I'm fascinated by Christina Rossetti's 1862 poem "Goblin Market." It's written as this innocent, deep love between sisters, and that does ring true, but it's an extremely sexual innocence. The poem also has goblins in it, and fantasy elements in a story will always compel me. I'm curious about the experiences of conjoined twins throughout history. I'm interested in the folklore and belief systems of the Caribbean, where I'm from. I'm interested in how siblings get set up to feel inadequate in the face of each other's accomplishments. I'm interested in the lives and loves of black people, especially the non-heteronormative ones. I'm interested in art and artists. I wondered how to conceive of the sexuality of a nature god, since by implication it is able to love and interact with anything living. Is "sexuality" even the correct term to apply, given that it refers specifically to sexual reproduction? What about a god of death and birth? And since I've lived in Toronto for 35 years or so, its landscape has become part of my mental landscape.

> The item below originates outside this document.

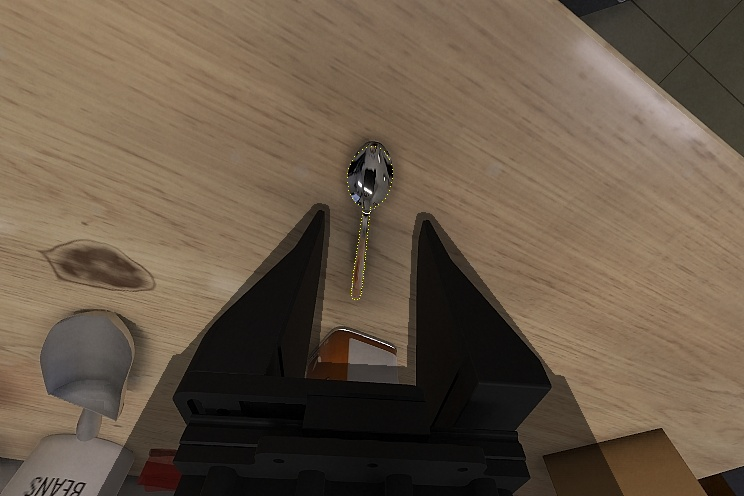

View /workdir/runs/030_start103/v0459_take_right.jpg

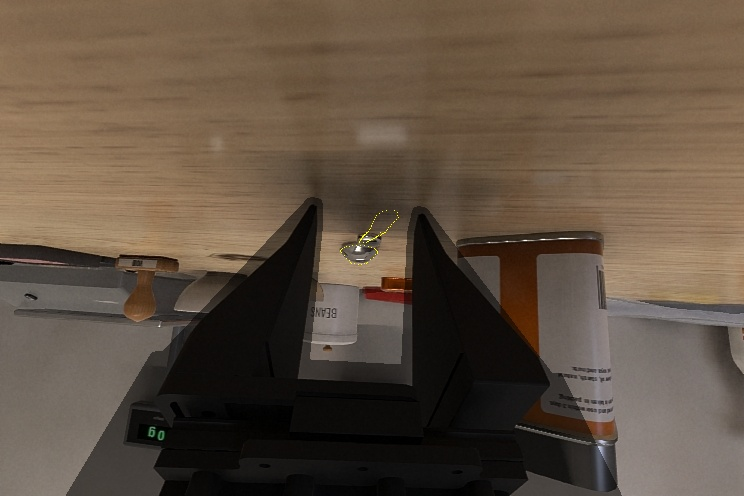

I don't think much about whether a new piece continues or departs from my previous work. The consistent element is that I made it.

Nalo Hopkinson

Nalo Hopkinson
Photo by David Findlay © 2011

SS: In Sister Mine, Makeda and Abby are conjoined twins who were separated at birth. They're also half-divine, with a human mother and a demigod for a father. What did the supernatural element allow you to explore?

NH: In other words, why do I like writing fantasy? I don't know. I can't come up with an answer that feels as though it gets at the truth of it.

SS: Ha! That's what I get for hoping somebody else could answer a question I can't. I would love an answer to this for myself: I struggle with it (perhaps uselessly?)

I’d like to pick up on the idea of landscape, especially Toronto. Your fictional Toronto delivers a strong sense of place: its uniqueness and diversity. In Sister Mine, there's a tree that looks like a silk cotton tree to some people, an ash to others, a golden spruce to others. Does this express what a city is—or can be? What's your Toronto like?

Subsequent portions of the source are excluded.